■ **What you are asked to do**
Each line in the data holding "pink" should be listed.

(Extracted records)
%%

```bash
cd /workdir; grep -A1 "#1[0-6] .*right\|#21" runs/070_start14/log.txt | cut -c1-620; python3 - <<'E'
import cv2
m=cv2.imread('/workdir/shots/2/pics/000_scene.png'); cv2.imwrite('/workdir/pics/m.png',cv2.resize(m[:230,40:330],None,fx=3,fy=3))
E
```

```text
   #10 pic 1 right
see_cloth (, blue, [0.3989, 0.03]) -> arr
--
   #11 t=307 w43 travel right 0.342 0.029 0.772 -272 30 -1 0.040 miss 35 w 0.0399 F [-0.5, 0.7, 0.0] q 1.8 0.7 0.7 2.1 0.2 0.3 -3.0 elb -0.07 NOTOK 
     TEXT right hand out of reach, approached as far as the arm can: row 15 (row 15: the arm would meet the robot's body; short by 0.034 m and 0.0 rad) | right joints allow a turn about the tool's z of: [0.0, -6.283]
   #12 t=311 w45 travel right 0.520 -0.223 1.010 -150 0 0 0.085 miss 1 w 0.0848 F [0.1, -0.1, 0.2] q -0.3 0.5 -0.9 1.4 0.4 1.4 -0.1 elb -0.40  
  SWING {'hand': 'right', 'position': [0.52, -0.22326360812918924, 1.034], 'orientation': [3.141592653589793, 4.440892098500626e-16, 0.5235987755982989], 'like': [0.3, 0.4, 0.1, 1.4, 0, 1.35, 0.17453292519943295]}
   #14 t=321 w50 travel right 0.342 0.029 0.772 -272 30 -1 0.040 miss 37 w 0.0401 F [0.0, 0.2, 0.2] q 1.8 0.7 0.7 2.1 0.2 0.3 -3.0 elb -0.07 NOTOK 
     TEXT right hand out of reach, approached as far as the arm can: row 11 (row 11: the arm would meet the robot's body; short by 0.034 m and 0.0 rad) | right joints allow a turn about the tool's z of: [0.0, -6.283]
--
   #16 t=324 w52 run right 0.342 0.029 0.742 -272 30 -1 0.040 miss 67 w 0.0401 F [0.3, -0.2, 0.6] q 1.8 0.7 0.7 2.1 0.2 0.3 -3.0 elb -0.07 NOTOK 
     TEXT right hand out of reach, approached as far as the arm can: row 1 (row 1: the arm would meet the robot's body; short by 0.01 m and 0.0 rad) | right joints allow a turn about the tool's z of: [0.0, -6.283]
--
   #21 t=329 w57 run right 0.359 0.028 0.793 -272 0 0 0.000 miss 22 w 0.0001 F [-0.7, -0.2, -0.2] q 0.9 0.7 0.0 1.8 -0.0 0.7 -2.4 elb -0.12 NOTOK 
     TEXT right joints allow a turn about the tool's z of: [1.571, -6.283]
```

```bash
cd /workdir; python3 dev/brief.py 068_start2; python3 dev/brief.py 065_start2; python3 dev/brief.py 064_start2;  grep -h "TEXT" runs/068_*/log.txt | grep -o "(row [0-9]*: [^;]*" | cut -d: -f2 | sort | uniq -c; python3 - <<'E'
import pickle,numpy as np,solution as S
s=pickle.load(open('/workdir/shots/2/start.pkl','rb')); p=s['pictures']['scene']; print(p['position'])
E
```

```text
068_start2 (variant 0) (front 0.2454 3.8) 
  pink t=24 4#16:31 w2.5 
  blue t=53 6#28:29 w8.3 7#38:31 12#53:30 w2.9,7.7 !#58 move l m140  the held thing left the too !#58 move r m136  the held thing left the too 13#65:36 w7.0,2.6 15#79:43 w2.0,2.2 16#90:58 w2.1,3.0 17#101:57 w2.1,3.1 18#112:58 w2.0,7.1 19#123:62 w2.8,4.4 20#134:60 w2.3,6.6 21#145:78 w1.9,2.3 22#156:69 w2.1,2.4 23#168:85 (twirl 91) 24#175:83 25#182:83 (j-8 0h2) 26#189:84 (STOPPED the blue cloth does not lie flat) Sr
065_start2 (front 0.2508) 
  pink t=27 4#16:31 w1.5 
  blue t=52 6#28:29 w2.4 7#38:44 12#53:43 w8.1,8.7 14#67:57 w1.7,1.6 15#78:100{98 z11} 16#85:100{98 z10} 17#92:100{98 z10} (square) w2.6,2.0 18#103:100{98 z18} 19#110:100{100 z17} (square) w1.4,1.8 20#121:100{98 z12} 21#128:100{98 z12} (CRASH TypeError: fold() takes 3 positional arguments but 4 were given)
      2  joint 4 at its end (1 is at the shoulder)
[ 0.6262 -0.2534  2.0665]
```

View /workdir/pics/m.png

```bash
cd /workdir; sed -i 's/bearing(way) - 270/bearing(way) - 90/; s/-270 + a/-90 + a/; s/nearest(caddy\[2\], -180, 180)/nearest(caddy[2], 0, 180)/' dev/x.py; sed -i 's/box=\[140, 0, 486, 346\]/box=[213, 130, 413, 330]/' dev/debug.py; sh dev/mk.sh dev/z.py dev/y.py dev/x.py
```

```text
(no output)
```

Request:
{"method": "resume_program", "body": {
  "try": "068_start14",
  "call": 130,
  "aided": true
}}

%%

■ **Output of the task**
  pink t=24 4#16:31 w2.5 
  pink t=27 4#16:31 w1.5 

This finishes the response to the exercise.